I’m all about the Tashiro Kaplan building this coming First Thursday…and I’m thinking a lot of other people will be too.

First, there’s the annual 30 Day Art Challenge, which seemed like it had about a zillion artists involved when we dropped our work off.  Here’s what’s in it for you:  really.  I saw some really good stuff, and it all goes for $50.  All 8×10 canvasses–it could be overwhelming but what a way to go. (one of mine above, I took the opportunity to do something completely different for 30 days.  They’re all titled “Aerial View” with the day #.

Room 104 Gallery, TK Bldg–reception Dec 6.
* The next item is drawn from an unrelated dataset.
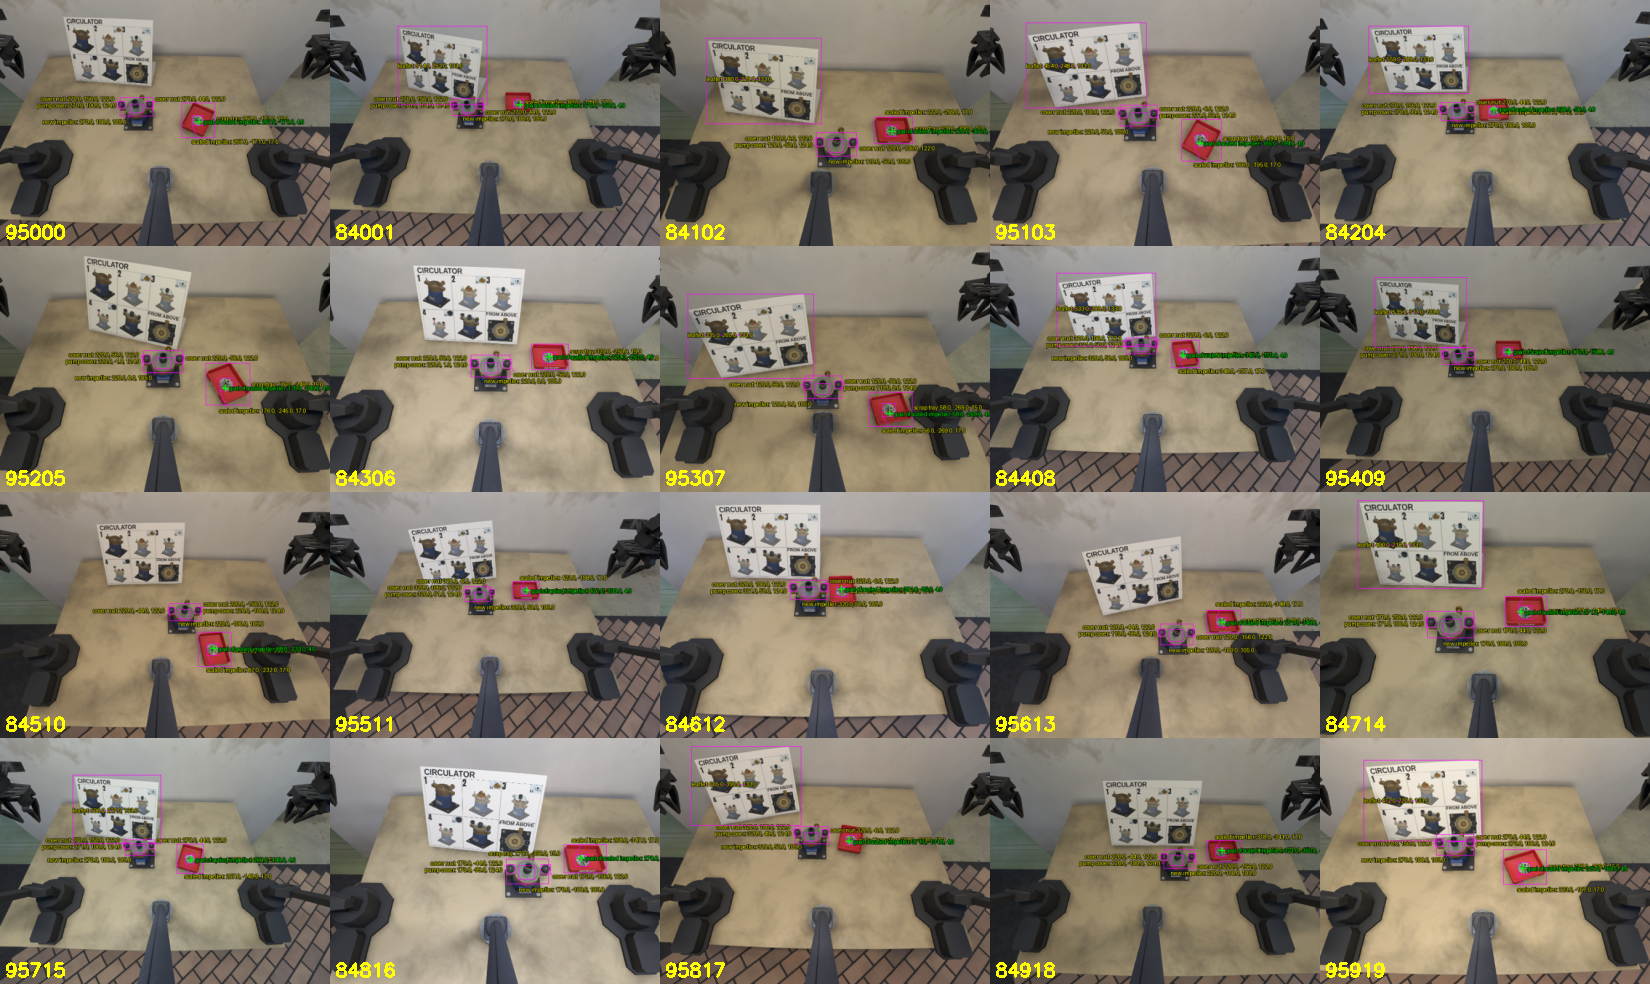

Then there’s Room 104–this is a new gallery in the TK hood and the show is good.  Well, ok. I’m in it too, but the other work is worth making your way upstairs for–it’s right next to the Shift space, which is having its own first-ever sort of event.  Many of the artists will be in attendance, please do come by.

Jeff Curtis

Jeff Curtis Shift Collaborative Studio

And then last but not least, Ted Hiebert and I and the rest of the Shift crew are very pleased to present our first curated show, Shift in Perspective.  Three artists were selected from a healthy field of entries;  the work of Jeff Curtis, Jessica Kreutter, and Tyna Ontko seemed to cluster around ideas of the unexpected, the ordinary turned on its head, familiar in unfamiliar ways.

We are truly excited to present Shift in Perspective.  Stay tuned to the blog for more information…and for now, mark your calendar.  There will be a lot going on First Thursday where Washington and Third intersect.  See you there!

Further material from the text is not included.